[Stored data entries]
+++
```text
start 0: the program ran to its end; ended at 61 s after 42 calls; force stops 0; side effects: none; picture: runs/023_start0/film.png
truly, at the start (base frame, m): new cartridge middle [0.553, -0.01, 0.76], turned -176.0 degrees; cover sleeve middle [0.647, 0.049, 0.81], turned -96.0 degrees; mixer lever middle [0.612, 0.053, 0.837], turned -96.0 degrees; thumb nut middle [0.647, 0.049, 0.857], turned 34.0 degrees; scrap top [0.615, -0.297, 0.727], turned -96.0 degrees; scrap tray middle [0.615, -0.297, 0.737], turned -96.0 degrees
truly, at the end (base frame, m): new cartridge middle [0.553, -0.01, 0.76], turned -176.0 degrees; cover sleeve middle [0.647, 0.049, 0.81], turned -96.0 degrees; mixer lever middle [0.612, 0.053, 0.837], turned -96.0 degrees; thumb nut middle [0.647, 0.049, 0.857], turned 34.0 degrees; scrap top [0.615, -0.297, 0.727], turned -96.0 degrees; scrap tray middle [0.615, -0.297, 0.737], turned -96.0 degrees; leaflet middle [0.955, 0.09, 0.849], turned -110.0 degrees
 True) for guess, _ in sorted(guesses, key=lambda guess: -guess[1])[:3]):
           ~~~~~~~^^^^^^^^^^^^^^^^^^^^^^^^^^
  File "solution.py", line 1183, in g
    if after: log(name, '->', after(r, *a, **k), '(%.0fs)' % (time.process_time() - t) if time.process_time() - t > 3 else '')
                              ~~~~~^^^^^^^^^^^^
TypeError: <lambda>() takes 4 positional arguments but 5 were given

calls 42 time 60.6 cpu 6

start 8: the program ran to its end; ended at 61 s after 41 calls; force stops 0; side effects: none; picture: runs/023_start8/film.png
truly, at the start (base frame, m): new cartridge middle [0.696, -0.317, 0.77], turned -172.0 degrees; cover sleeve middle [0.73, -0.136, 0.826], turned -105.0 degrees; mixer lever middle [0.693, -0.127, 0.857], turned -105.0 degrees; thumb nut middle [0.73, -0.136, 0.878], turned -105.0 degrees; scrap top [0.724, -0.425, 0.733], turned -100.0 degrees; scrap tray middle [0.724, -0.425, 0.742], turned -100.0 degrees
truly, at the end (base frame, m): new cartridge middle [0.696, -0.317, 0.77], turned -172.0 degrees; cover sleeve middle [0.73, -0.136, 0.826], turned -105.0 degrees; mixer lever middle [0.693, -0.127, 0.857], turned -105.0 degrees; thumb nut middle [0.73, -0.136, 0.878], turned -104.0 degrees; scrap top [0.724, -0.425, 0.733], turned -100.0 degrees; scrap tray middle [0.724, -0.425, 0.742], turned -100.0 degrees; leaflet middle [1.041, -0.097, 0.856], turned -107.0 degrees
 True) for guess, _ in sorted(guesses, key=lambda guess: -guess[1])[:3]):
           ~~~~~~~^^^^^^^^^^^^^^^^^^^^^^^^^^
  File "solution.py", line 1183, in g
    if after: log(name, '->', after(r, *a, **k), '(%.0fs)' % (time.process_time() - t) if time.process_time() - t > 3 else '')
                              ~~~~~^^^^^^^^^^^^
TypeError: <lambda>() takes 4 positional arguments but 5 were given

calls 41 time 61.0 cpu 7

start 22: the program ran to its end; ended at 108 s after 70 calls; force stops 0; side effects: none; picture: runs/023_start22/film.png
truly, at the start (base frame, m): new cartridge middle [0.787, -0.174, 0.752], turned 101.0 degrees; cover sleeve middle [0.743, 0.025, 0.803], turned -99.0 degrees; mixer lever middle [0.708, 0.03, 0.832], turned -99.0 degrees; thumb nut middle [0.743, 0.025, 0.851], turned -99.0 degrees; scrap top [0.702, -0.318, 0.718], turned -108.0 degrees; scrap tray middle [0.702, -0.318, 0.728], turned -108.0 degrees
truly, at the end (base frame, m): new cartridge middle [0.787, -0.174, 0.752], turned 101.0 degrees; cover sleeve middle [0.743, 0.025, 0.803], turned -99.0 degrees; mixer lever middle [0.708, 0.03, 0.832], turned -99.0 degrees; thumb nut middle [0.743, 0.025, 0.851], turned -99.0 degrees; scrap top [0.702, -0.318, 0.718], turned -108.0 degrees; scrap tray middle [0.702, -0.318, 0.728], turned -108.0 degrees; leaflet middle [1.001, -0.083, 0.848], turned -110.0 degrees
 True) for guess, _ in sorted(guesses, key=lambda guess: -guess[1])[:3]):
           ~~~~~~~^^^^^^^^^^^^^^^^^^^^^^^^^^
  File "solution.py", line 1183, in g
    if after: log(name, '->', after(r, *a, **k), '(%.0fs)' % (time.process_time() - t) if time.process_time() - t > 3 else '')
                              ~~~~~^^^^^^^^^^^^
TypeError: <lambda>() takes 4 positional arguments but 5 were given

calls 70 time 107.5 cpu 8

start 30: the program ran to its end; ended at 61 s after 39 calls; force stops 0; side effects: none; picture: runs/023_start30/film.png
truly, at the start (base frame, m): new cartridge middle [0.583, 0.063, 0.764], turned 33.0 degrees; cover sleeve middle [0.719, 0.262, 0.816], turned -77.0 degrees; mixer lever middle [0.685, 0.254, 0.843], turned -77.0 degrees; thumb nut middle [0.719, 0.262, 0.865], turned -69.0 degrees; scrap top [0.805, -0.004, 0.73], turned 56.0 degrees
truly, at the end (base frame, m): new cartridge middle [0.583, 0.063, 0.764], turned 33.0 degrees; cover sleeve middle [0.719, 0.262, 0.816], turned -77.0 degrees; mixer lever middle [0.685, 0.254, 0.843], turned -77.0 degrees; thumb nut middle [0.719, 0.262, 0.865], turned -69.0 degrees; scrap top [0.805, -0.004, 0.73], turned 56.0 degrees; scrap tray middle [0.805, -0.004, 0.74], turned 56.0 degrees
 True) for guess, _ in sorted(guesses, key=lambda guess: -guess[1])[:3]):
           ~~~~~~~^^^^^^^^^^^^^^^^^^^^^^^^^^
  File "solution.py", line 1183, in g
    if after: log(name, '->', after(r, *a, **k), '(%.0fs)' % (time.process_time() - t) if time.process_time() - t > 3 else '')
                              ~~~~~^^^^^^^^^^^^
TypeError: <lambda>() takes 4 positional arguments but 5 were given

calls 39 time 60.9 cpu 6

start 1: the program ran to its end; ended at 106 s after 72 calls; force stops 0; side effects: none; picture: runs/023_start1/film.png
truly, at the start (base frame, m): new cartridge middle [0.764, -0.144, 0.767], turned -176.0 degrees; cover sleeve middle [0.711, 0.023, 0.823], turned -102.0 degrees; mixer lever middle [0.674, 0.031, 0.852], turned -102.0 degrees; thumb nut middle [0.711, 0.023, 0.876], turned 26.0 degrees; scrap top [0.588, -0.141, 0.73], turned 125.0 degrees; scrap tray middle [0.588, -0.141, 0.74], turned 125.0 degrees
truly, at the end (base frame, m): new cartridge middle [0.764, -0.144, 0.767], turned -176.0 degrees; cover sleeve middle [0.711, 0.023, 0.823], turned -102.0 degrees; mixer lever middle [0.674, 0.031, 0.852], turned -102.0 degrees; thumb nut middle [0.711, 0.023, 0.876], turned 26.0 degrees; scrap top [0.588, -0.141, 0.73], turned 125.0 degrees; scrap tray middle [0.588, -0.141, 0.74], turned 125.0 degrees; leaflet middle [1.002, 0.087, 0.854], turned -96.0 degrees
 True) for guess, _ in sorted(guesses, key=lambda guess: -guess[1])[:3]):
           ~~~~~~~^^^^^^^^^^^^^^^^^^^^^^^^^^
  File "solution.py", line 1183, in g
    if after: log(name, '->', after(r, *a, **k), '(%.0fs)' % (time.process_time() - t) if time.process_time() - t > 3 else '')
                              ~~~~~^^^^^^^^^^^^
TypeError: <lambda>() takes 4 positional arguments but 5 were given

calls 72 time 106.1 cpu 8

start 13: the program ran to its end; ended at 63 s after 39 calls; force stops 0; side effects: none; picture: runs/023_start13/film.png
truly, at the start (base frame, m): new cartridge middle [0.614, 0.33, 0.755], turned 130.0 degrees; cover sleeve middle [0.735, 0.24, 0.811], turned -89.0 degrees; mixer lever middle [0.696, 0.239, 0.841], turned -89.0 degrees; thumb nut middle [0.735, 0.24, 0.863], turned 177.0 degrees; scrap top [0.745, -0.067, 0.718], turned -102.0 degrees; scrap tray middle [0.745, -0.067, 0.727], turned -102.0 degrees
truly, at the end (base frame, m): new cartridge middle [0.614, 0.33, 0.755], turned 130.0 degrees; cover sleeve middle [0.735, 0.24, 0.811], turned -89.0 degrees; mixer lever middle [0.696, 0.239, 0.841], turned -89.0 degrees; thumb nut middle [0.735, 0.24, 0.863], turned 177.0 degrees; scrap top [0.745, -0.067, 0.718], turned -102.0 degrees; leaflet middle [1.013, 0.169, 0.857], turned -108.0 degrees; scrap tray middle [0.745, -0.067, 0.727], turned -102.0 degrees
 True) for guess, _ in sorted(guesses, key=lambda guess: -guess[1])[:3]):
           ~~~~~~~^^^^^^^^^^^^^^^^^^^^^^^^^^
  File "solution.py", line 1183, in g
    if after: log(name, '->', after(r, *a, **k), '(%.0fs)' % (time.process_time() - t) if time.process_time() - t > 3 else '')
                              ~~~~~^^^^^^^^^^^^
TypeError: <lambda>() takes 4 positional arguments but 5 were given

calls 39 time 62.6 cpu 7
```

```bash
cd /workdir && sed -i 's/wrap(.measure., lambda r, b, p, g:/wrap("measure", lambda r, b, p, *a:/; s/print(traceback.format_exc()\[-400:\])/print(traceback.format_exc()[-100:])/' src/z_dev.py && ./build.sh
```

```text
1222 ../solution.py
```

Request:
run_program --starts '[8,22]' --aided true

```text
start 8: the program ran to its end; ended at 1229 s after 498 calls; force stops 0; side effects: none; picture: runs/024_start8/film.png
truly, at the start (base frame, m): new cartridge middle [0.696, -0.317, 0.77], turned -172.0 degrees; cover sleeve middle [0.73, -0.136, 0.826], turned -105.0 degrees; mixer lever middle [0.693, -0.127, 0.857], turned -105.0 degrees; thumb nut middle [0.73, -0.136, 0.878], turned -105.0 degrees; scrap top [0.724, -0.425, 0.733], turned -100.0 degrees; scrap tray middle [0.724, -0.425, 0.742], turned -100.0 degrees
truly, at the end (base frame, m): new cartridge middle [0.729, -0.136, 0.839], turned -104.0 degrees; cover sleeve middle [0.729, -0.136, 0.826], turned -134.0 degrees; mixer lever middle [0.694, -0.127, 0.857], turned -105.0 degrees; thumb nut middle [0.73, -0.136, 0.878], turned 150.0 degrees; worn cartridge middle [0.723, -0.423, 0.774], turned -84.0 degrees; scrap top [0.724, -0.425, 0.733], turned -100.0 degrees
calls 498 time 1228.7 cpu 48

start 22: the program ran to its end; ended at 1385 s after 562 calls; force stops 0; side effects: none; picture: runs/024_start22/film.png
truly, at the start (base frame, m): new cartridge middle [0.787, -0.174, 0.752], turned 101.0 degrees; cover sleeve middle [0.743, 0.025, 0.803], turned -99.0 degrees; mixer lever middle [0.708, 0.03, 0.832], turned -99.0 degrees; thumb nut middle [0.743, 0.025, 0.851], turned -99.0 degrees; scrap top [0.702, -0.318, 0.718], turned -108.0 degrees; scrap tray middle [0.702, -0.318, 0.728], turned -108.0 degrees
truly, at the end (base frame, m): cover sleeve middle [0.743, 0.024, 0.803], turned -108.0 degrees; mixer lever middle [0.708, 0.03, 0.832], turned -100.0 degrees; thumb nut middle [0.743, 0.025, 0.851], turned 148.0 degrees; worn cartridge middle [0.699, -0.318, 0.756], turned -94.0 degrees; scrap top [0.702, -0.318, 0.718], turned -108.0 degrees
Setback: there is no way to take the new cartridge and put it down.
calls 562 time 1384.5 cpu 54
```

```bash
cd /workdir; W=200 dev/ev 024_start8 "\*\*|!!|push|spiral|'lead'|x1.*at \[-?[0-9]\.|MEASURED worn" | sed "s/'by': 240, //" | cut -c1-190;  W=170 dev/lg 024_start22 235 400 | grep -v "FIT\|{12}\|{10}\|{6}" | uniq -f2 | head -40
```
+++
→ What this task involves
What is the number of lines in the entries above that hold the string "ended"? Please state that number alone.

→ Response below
8